February 18, 2026—Sentante announced that its Sentante stroke system has been accepted into the FDA Total Product Life Cycle Advisory Program (TAP), building on the Breakthrough Device designation granted in September 2025 and advancing the company’s regulatory pathway toward first-in-human remote stroke trials.

According to the company’s press release, thousands of devices are cleared by the FDA each year, whereas fewer than 200 annually receive Breakthrough Device designation, and an even smaller subset is selected for the TAP pilot. Sentante stated that it is the only endovascular robotic system with Breakthrough Device designation for stroke thrombectomy. TAP provides early and ongoing engagement with the FDA and partner agencies across clinical development, regulatory strategy, market access, and postmarket evidence generation. For interventionalists, TAP inclusion signals closer alignment with the agency as Sentante prepares to seek an investigational device exemption (IDE) for remote mechanical thrombectomy studies in acute ischemic stroke.

“Acceptance into the FDA’s TAP Program provides strong validation of both the urgency and the credibility of what we are building,” said Edvardas Satkauskas, CEO of Sentante. “TAP is about strategic support—we will be working hand-in-hand with the FDA to navigate external hurdles like insurance (reimbursement) and faster doctor adoption, helping us to derisk and accelerate the pathway to commercial success.”

Mechanical thrombectomy is the standard of care for large-vessel occlusion stroke, but access remains limited.
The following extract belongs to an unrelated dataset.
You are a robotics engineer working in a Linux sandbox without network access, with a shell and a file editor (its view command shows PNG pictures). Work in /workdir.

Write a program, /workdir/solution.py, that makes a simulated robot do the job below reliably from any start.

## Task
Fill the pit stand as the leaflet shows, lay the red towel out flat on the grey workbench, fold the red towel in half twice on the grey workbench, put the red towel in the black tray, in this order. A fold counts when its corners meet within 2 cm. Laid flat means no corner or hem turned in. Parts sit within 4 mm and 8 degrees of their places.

The company noted that > 60% of the United States population does not have timely access to a thrombectomy-capable center. Sentante’s device-agnostic, haptic endovascular robotic platform is designed to allow neurointerventionalists to perform thrombectomy remotely using off-the-shelf catheters and guidewires, with tactile feedback transmitted over a secure network.

Over the past year, the company reported completing a transatlantic remote stroke thrombectomy on perfused human cadaver models and a multiday Good Laboratory Practice (GLP) live-subject study comprising 24 remote thrombectomy procedures conducted from three continents. “Our recent live-subject GLP studies demonstrated that the system can safely and precisely operate in complex, living biological environments,” said Tomas Baltrunas, MD, Co-Founder and Chief Medical Officer of Sentante. “TAP allows us to build directly on that evidence with early regulatory input, helping ensure that our clinical strategy is robust, efficient, and focused on patient safety.”

Under TAP, initial discussions will focus on clinical trial design, endpoints, and risk mitigation strategies to support an IDE application for first-in-human remote stroke studies. In parallel, the company stated that it is pursuing regulatory clearance for a peripheral vascular indication, positioning the platform as a multivascular robotic system.

Sentante, founded in 2017, develops a haptic, device-agnostic endovascular robotic platform intended for remote performance of neurovascular, peripheral vascular, and cardiovascular procedures, according to the company.